A replica of the skull of the Kennewick Man on display in July 1997 in Richland, Washington.APIn 1996, a couple college students went on a beer-fueled mission to check out girls and ended up stumbling on what would be one of the most historic, and controversial, archaeological discoveries in US history.
The US Army Corps of Engineers has ruled that the 9,000-year-old skeletal remains (the oldest in North America) of the Kennewick Man belong to a Native American tribe — ending a long and tedious legal battle that began when the two 21-year-olds pulled the human skull out of the Columbia River in Kennewick, Washington.

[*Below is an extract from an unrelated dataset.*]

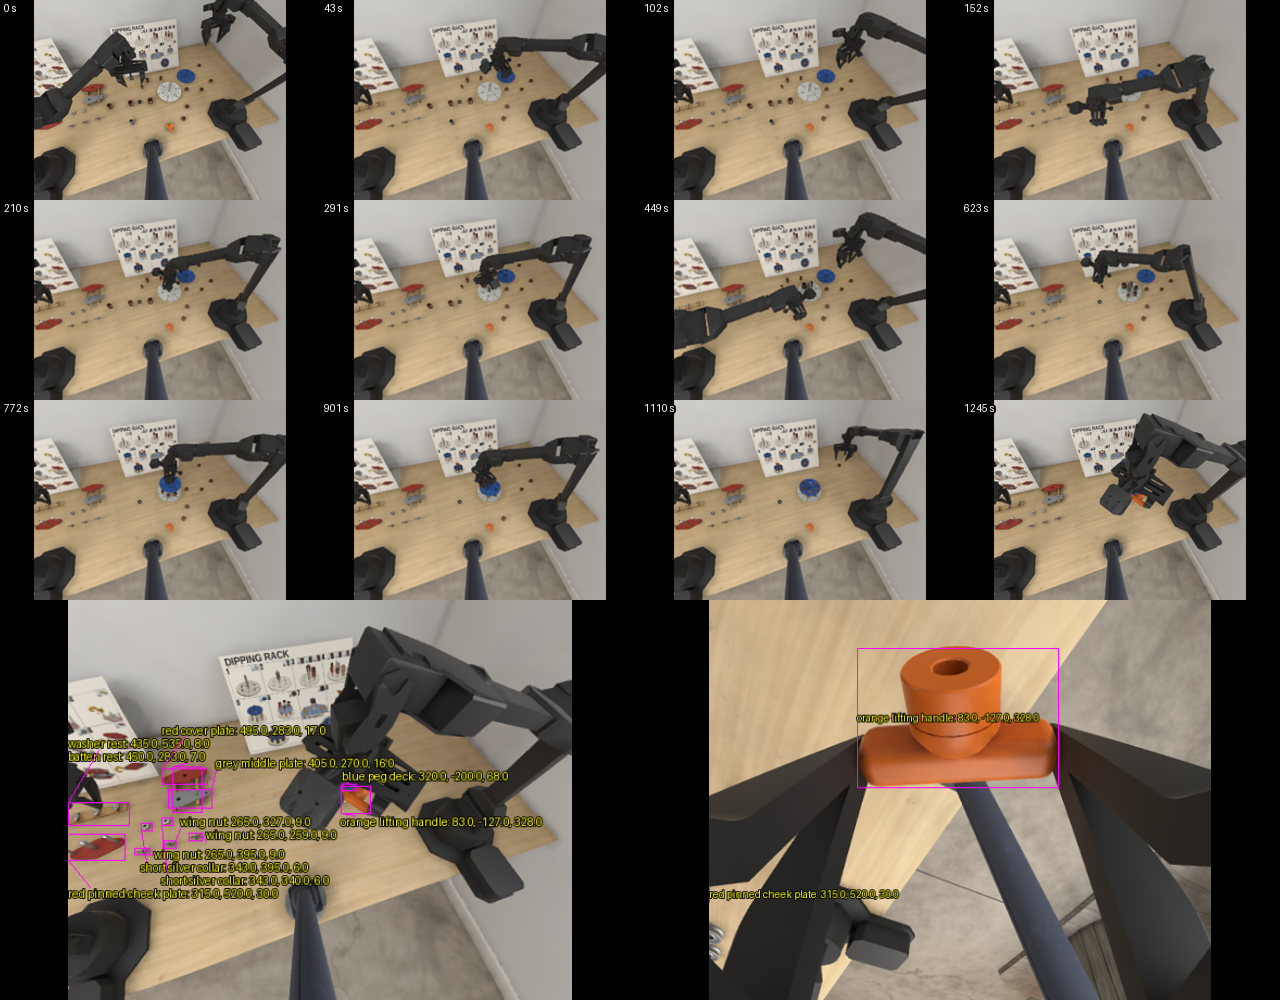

For 20 years, the Kennewick Man (known to Native Americans as the Ancient One) was locked away while scientists fought against a coalition of five Native American tribes for the right to study the remains. The Native Americans had claimed ownership under the Native American Graves Protection and Repatriation Act of 1990.
The Umatilla tribe wanted to perform a customary burial, the denial of which was “sacrilegious and inhuman,” an Umatilla leader told the Philadelphia Inquirer in 1998.
But scientists weren’t convinced of the skeleton’s ancestry, hoping the remains would reveal a previously unknown group of humans. A paleontologist told the Denver Post in 1997 that burying the Kennewick Man “would be like burning the great library of Alexandria.” Eight scientists filed a lawsuit stating that Kennewick’s unfamiliar characteristics suggested a different origin, making it exempt from federal repatriation laws.
But in June 2015, Nature published a report of DNA results confirming that the skeleton is, in fact, related to modern Native Americans. That report led to the Corps of Engineers’ final decision.
“After 20 years, it acknowledges what we already knew and have been saying since the beginning,” a representative of the Confederated Tribes of the Umatilla Indian Reservation told the Associated Press.
The Kennewick Man will remain in a Seattle museum until the Corps of Engineers determines which of the five tribes — the Nez Perce, Yakama, Wanapum, Colville and the Umatilla — will receive the remains for final burial.
Tribe leaders are expected to cooperate with whoever wins custody, and plan to keep the burial spot secret from the public.